De “oude” politieke partijen hebben in de marge van de aan gang zijnde vooronderhandelingen (“contacten” worden die meestal genoemd) van de N-VA die duidelijkheid geëist. De oude machten willen namelijk op geen enkele manier het risico lopen dat een N-VA waarmee ze in Antwerpen, in Gent of elders over ambten van deputé of over schepencolleges of over grote infrastructuurwerken afspraken aan het maken zijn, plots in Ninove of in Grimbergen aan de praat zou raken met het Vlaams Belang want dan duiken er onmiddellijk zogenaamde “problemen” op, zoals Jan Jambon het noemde.
Daarom ook dat het Jan Jambon moest zijn die de verklaring deed.

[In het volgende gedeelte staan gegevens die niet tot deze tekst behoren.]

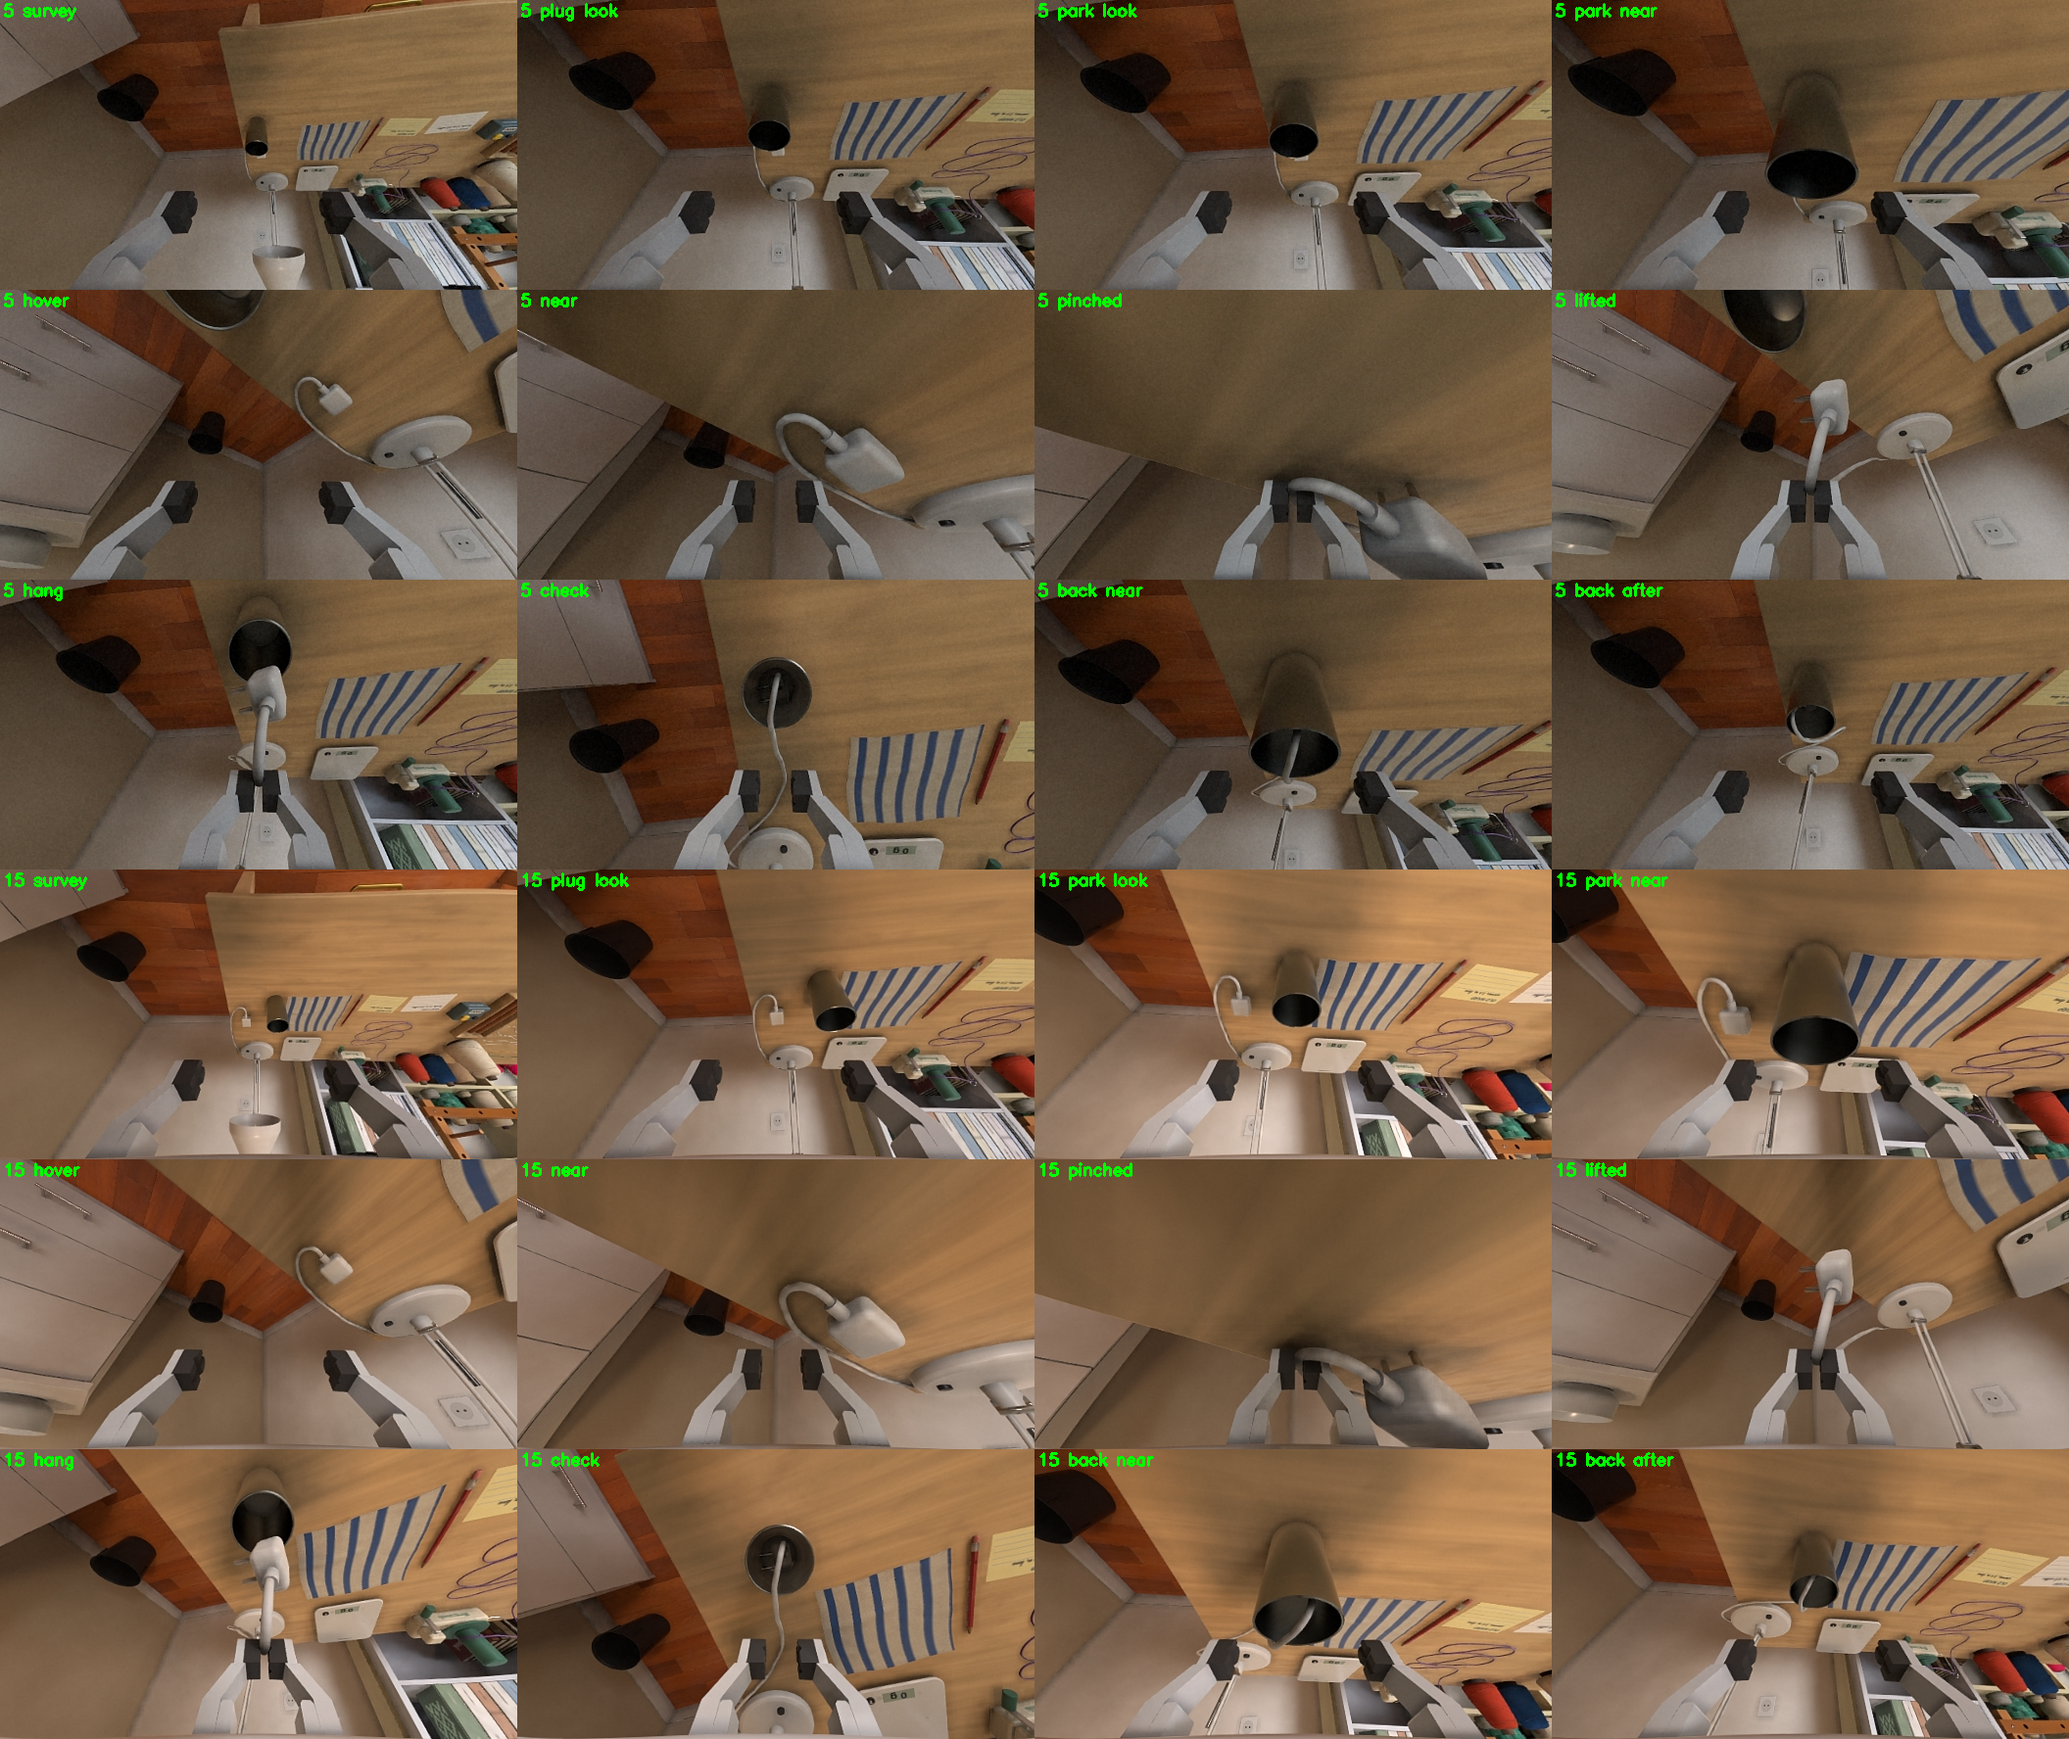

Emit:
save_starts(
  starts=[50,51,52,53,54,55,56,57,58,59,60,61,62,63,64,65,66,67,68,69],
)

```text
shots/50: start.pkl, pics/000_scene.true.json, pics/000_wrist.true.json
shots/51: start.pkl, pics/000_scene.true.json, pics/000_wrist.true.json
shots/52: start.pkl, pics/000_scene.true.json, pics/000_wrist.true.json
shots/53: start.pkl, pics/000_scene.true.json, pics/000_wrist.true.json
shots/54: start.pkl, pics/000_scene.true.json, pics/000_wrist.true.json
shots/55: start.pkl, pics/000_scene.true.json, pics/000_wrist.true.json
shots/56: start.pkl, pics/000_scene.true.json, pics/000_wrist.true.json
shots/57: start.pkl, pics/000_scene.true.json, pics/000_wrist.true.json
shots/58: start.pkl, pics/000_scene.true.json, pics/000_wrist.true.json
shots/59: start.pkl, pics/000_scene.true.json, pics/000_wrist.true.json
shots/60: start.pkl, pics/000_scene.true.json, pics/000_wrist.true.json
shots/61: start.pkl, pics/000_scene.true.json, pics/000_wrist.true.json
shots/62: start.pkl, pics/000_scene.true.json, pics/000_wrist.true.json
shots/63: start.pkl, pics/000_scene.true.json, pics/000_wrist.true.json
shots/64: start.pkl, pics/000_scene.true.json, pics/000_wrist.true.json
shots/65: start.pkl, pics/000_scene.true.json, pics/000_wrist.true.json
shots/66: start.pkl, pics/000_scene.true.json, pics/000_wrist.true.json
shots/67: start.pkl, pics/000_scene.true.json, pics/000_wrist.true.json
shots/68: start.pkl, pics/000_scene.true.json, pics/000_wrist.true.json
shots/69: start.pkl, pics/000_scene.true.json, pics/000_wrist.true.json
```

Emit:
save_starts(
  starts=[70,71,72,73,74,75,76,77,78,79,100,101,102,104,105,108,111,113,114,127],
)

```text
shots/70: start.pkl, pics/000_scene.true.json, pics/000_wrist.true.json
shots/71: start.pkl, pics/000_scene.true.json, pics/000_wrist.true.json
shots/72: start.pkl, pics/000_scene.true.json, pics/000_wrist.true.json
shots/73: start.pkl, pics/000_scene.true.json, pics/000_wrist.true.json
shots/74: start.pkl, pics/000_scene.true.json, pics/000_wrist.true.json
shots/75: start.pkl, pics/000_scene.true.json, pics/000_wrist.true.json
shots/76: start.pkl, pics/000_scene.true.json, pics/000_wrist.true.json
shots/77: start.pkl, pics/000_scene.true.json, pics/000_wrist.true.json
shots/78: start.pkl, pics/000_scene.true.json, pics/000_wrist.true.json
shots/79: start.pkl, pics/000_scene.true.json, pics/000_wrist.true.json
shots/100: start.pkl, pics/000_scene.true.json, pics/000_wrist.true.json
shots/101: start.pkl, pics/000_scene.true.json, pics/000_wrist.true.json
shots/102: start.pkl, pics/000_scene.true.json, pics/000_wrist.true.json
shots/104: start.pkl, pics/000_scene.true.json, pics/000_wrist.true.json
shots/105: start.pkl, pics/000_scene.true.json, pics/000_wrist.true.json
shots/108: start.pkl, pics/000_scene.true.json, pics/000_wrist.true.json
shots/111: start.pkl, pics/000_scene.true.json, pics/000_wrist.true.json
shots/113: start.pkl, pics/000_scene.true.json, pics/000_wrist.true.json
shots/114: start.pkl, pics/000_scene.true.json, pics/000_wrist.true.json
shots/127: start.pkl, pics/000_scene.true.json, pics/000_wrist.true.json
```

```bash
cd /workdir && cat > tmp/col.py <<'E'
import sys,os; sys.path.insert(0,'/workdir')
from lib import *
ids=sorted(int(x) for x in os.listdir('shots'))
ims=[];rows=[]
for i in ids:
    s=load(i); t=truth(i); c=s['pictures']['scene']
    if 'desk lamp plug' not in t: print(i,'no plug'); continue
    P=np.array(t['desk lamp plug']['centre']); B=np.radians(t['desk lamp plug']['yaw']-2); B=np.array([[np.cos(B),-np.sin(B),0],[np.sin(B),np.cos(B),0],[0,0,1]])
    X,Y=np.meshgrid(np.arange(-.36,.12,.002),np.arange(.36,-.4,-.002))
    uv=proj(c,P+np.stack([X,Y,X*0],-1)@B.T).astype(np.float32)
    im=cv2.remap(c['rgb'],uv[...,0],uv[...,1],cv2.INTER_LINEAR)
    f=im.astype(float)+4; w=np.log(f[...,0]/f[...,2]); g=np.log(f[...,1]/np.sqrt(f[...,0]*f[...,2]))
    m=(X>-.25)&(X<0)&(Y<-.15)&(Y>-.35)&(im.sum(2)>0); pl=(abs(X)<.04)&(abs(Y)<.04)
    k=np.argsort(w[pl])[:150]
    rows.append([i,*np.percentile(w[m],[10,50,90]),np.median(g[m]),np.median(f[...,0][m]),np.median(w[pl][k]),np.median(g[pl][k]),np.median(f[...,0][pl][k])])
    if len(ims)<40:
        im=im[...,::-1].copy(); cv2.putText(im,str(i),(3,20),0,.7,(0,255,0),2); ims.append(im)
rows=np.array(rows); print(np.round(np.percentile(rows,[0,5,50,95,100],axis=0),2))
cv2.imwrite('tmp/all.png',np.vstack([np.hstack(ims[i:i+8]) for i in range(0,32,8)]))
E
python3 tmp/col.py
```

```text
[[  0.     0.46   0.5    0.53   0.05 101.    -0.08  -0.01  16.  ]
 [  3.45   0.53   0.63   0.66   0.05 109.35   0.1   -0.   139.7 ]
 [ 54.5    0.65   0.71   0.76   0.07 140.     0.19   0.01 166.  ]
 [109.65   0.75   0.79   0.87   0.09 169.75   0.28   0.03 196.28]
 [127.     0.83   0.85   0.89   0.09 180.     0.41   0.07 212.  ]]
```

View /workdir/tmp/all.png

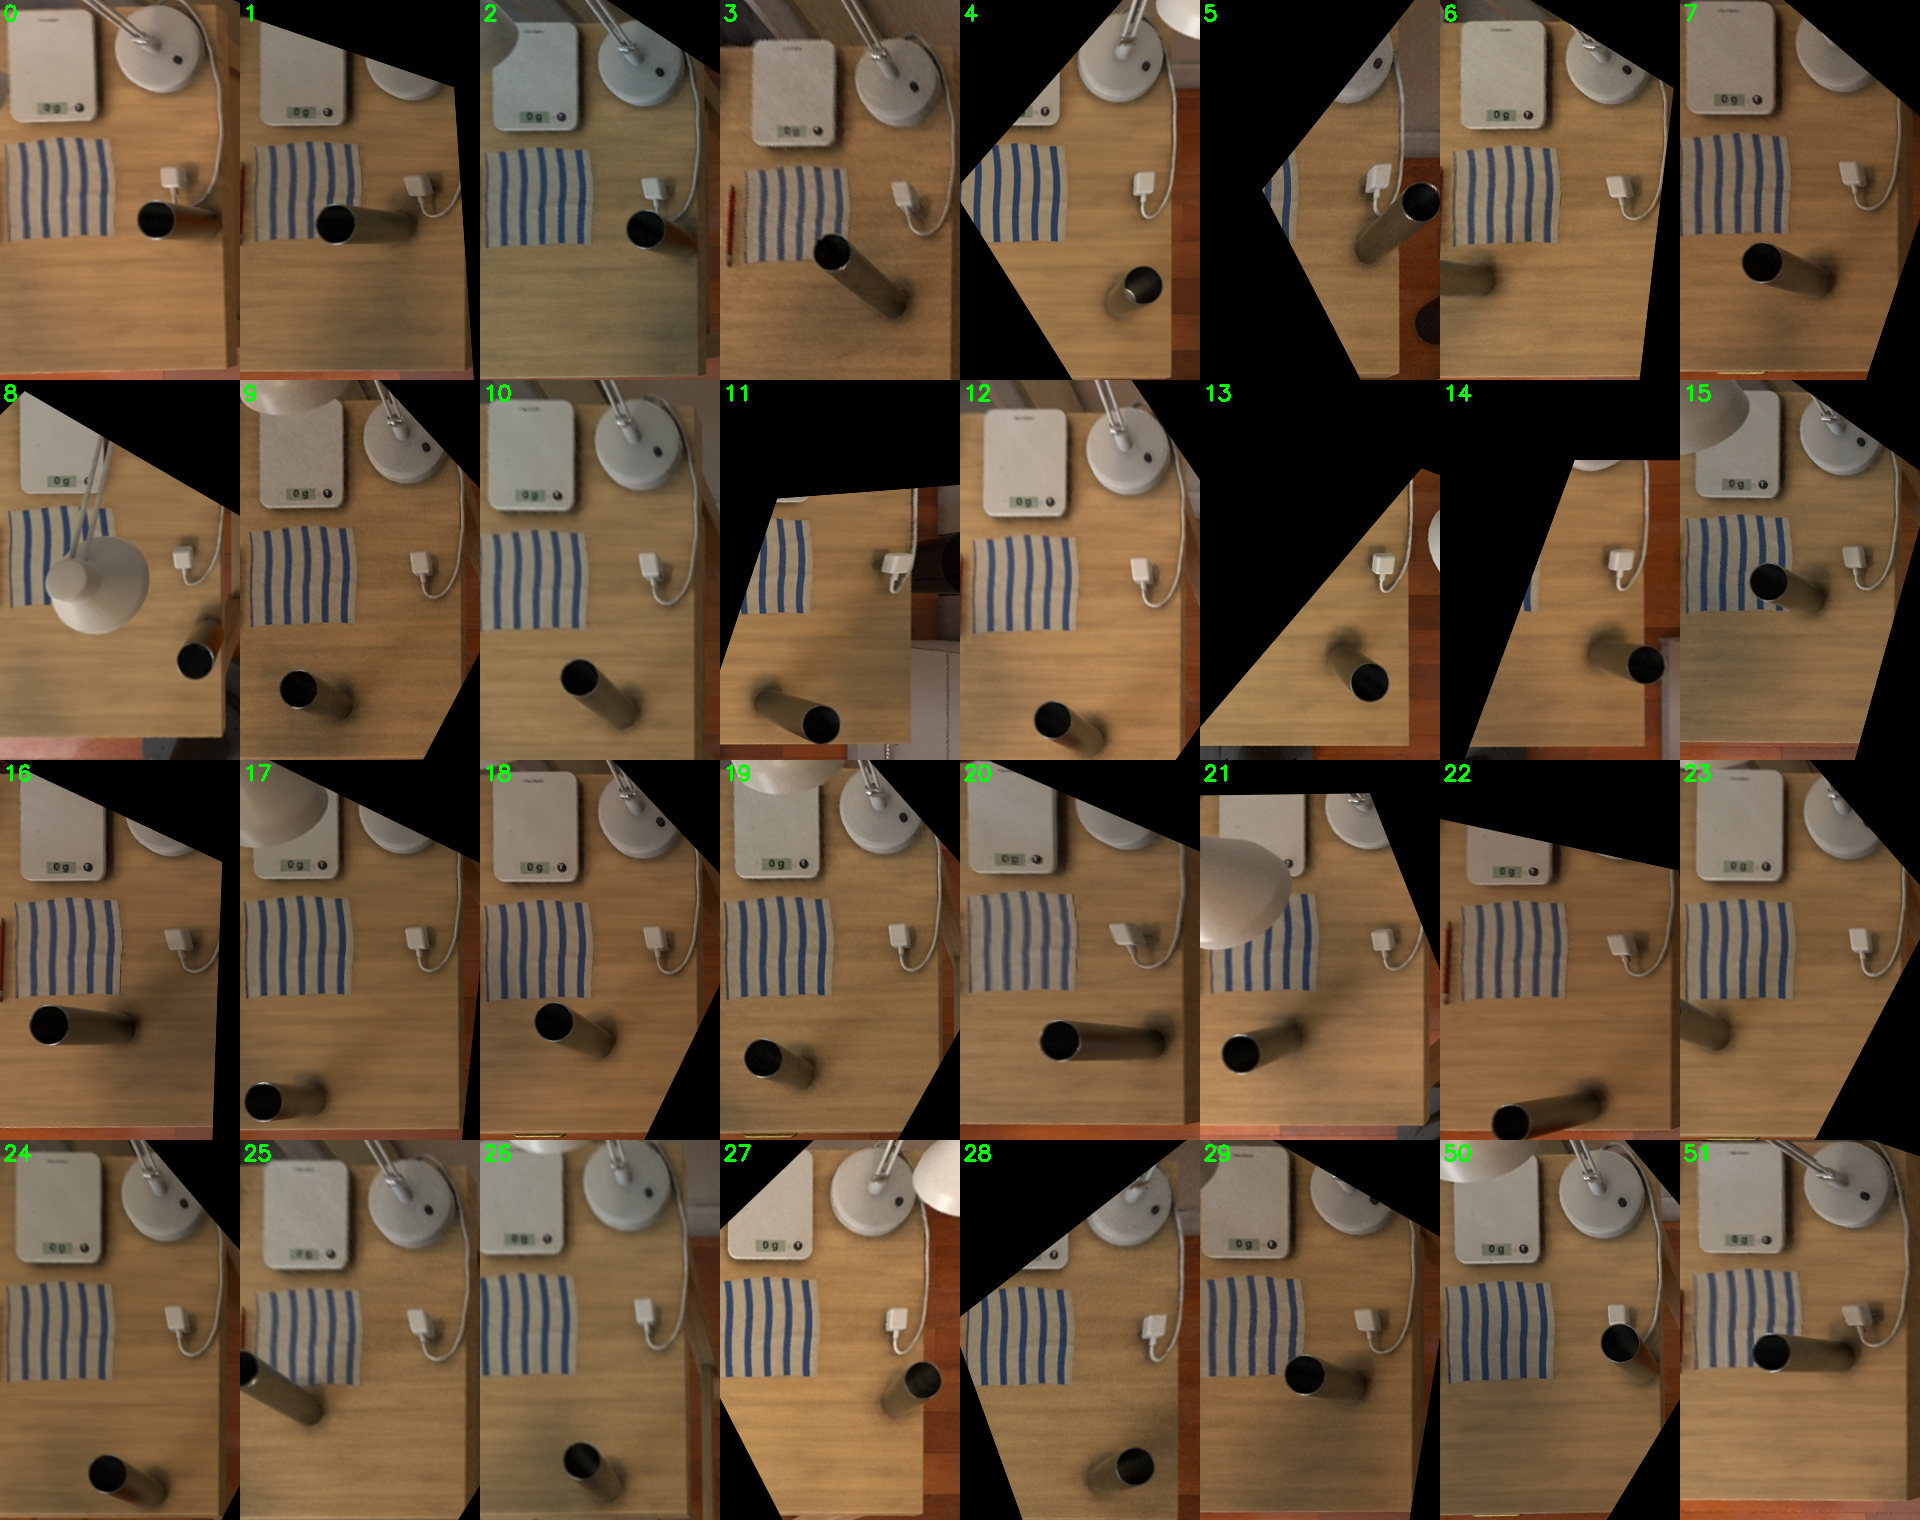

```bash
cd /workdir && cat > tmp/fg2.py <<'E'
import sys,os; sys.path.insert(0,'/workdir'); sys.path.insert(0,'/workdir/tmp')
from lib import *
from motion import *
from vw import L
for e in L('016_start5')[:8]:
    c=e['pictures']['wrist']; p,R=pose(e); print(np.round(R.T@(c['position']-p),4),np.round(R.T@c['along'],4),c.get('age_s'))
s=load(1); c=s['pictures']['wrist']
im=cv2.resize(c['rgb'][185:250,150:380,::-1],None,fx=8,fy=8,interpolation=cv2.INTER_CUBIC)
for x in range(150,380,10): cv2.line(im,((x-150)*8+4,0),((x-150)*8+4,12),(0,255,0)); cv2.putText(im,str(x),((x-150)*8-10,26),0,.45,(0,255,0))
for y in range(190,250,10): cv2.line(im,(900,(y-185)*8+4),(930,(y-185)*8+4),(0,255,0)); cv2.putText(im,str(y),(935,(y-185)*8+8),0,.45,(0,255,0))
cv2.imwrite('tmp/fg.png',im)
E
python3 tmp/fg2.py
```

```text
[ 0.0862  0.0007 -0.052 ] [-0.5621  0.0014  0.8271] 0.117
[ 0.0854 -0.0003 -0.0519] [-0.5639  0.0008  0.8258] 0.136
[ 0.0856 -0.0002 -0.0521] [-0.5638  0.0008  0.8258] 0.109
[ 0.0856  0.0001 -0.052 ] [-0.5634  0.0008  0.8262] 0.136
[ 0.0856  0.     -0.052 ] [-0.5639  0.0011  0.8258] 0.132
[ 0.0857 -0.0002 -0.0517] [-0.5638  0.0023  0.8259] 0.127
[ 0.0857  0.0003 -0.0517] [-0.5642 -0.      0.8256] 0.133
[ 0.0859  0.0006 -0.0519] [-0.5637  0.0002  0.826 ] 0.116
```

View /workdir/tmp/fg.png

Hij immers werd er tot voor enige maanden nog van verdacht binnen de N-VA tolk te zijn van de Vlaamse Beweging, een milieu waarin doorgaans ondubbelzinnig en ongenuanceerd wordt gedacht over en tegen het cordon sanitaire.
In 2006 werd dat risico van -ik zal het maar noemen- “Belgische onbetrouwbaarheid” geneutraliseerd doordat N-VA ers die te dicht bij die Vlaamse Beweging aanleunden, veilig ingekapseld werden in het kartel met de CD&V. Nu moesten er echter eerst bijkomende garanties van betrouwbaarheid afgeleverd worden. En wat was er waterdichter op dat vlak dan de duidelijke en algemene, niet door enige nuance verstoorde verklaring van Jan Jambon? Juist. De “Belgische” partijen kunnen dus nu 100 procent op hun beide oren slapen en dat alles precies net op tijd voor de aankondiging van de eeuw: Bart De Wever wordt burgemeester van Antwerpen.
Zelfs Hendrik IV wist het al: Paris vaut bien une messe.
En meteen duikt er dus een fundamentele reden op waarom ik altijd een Vlaams Belanger zal zijn: niet de macht maar de idee staat voorop. Ook als de idee mij van de macht zou verwijderd houden, hetgeen zo goed als zeker het geval is met ideeën zoals het afwijzen van de confederale retoriek en het verkiezen van de Ordelijke Opdeling van België.
Het is een gedachte die mensen als Dewinter en ikzelf als een soort van mantra kregen opgelepeld toen wij het Vlaams-nationalisme uit de smurrie van de failliete machtspolitiek van de Volksunie wilden halen onder aanvoering van Karel Dillen. Het is in ieder geval een gedachte die (als ze niet actueel is) het onvermijdelijk zal worden, opnieuw. Want de macht -vraag het aan Verhofstadt, Stevaert, Leterme- is in België vernietigend en tijdelijk.
Als wij vandaag met enkele vrienden zullen verzamelen rond het graf van Karel Dillen, 5 jaar na zijn overlijden, dan zullen de woorden van Dillen over het verschil tussen Volksunie en Vlaams Blok, over de programmapartij die wij zijn, in mijn oren zinderen. Noem het gerust een “weeffout”. Ze hebben mij nooit verlaten.